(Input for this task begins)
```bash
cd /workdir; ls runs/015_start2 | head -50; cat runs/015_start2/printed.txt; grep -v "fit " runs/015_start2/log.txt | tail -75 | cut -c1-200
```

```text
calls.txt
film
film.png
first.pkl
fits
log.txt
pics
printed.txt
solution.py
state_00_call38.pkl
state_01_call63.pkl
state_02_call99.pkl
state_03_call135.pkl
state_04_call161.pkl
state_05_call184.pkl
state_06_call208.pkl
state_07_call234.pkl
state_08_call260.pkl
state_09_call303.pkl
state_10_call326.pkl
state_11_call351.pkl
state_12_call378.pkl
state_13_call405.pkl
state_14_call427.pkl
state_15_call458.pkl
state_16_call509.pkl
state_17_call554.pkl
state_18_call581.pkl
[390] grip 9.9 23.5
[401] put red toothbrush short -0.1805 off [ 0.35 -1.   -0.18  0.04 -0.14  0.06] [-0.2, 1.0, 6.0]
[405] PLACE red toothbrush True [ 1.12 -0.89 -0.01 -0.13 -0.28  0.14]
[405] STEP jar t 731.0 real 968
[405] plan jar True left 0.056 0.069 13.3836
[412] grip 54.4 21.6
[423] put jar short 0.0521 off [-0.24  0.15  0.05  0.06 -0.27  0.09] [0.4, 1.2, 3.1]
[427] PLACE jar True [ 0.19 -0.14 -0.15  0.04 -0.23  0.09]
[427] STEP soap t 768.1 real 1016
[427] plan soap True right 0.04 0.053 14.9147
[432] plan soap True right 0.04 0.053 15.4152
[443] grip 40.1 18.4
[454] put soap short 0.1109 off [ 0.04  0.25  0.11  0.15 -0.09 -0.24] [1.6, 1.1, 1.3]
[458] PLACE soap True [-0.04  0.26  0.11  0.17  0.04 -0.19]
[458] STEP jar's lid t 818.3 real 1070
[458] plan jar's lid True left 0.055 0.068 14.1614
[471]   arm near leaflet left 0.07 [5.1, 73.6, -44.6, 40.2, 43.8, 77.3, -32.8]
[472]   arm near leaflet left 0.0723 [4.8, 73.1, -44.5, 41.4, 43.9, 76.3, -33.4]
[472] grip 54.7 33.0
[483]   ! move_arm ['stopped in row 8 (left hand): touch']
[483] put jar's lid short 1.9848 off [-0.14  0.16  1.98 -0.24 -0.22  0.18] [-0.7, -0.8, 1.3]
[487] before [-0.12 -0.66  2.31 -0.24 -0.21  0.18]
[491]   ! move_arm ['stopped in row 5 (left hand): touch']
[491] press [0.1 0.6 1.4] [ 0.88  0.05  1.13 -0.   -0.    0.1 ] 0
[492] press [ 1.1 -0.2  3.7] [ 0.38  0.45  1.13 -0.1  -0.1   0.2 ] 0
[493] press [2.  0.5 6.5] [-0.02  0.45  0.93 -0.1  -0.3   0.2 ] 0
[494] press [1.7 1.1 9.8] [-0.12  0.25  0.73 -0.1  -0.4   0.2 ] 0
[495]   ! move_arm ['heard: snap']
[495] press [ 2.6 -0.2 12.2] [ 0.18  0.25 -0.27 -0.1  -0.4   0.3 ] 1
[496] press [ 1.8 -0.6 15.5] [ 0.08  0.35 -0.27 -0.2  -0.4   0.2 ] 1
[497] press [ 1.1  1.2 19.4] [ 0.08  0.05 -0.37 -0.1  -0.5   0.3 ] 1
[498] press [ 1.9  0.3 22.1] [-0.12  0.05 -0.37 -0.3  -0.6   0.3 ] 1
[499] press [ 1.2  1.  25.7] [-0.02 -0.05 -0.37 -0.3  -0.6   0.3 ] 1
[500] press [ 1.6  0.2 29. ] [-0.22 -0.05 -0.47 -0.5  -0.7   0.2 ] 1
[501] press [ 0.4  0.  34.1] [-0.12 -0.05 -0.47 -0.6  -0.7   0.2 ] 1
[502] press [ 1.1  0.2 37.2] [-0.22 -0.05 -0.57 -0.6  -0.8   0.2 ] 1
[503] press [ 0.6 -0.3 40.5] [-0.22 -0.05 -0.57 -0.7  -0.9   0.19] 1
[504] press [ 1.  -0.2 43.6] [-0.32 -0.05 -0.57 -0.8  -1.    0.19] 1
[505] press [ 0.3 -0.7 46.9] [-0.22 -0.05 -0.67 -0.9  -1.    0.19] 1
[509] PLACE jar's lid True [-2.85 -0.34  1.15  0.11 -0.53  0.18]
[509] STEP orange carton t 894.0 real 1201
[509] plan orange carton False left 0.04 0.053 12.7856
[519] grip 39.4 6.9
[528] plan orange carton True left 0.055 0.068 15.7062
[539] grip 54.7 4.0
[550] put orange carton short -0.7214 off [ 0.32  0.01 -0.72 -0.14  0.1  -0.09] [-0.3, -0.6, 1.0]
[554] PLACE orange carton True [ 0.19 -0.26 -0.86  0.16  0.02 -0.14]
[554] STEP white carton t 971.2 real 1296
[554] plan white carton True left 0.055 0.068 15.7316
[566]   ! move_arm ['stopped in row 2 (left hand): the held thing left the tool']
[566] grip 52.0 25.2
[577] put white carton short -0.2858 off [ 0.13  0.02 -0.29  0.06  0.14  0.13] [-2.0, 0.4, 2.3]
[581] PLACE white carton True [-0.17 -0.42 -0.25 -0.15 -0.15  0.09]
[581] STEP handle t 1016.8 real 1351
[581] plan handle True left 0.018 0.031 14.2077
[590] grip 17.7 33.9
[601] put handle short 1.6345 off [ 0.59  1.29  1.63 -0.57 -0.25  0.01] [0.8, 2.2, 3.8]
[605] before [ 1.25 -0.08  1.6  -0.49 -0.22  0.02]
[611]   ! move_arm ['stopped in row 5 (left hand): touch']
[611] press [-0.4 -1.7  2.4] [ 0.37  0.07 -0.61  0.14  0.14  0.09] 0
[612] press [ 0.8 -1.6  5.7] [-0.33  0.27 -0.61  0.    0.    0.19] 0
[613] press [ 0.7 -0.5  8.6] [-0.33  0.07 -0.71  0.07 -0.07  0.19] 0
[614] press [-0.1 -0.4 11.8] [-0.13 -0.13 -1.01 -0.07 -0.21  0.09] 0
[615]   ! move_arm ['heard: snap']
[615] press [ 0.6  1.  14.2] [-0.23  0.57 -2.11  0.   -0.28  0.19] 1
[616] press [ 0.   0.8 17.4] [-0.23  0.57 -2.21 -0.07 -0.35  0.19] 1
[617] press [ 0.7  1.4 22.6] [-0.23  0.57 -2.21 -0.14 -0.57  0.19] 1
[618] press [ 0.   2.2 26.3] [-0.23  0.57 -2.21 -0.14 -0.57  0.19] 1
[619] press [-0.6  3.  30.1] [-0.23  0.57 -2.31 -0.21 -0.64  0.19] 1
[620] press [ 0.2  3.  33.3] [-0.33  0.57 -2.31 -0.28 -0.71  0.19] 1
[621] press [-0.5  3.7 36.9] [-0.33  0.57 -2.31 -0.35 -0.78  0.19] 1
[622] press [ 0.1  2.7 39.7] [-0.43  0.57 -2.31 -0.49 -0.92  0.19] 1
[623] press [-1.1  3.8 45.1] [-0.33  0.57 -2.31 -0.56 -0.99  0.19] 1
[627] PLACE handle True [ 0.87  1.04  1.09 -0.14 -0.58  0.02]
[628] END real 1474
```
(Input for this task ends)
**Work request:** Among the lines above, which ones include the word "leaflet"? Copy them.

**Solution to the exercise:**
[471]   arm near leaflet left 0.07 [5.1, 73.6, -44.6, 40.2, 43.8, 77.3, -32.8]
[472]   arm near leaflet left 0.0723 [4.8, 73.1, -44.5, 41.4, 43.9, 76.3, -33.4]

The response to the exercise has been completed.